Zaman makin maju belum tentu makin baik. Orang makin kaya belum tentu makin peduli. Teknologi makin hebat belum tentu pengetahuan makin dahsyat.
Katanya era digital, era milenial. Tapi gak sedikit orang malah makin malas membaca, makin malas menulis. Wajar, sekarang ini "budaya literasi" terus digalakkan, dikampanyekan.
Mengapa budaya literasi?
Sekarang ini, orang Indonesia telah menghabiskan 5,5 jam sehari untuk bermain gawai atau gadget. Sementara kegiatan membaca, bisa jadi tidak sampai 1 jam sehari. Lha kan bacanya di gawai, begitu dalihnya.
Budaya baca-tulis, itulah budaya literasi. Kebiasaan atau gaya hidup yang lebih banyak membaca, bisa menulis. Adalah fakta budaya literasi hari ini terus dihimpit oleh budaya milenial, budaya serba instan. Sehingga membuat banyak orang malas membaca. Mendingan dibacain karena sudah gak punya waktu lagi...
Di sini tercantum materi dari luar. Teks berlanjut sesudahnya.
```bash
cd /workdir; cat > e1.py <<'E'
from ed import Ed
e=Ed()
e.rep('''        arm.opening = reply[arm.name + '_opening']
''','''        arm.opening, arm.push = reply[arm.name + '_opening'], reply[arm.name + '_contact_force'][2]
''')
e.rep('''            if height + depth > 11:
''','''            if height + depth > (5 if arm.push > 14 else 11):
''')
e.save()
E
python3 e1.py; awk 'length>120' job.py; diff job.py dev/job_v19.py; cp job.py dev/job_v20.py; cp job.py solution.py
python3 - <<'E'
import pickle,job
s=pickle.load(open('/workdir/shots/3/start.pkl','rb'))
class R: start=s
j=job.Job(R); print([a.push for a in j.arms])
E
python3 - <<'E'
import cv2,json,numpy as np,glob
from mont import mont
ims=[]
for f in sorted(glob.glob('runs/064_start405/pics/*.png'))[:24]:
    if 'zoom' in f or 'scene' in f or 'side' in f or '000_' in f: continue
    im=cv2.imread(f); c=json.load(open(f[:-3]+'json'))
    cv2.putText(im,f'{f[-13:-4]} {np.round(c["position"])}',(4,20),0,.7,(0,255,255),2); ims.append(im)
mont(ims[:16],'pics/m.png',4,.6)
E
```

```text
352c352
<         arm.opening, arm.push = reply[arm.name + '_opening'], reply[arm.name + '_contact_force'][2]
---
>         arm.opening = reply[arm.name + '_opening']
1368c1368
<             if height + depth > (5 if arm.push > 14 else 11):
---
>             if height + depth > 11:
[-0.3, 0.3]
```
Lalu akan ke mana anak-anak kita dididik?
Sungguh, hanya budaya literasi yang dapat menyelamatkan anak-anak kita. Maka budaya literasi, budaya baca-tulis harus dikedepankan. Jangan biarkan dunia maya, dinia gawai "mengendalikan" hidup anak-anak kita di masa depan. Bahaya dan sangat bahaya.
Berangkat dari keadaan itu, TBM (Taman Bacaan Masyarakat) Lentera Pustaka yang berlokasi di Desa Sukaluyu Kaki Gunung Salak Bogor sangat peduli untuk membangun budaya literasi di masyarakat, di lingkungan, di keluarga bahkan di sekolah. Siapa lagi yang harus peduli terhadap budaya baca-tulis jika bukan kita?
Untuk membangun budaya literasi, setidaknya, ada 7 (tujuh) resep yang harus ditempuh. Demi tumbuhnya budaya membaca dan menulis dalam diri seseorang:
1. Paham akan pentingnya membaca (karena dapat menambah kosakata, wawasan, kesabaran, karakter) sebagai landasan untuk menulis.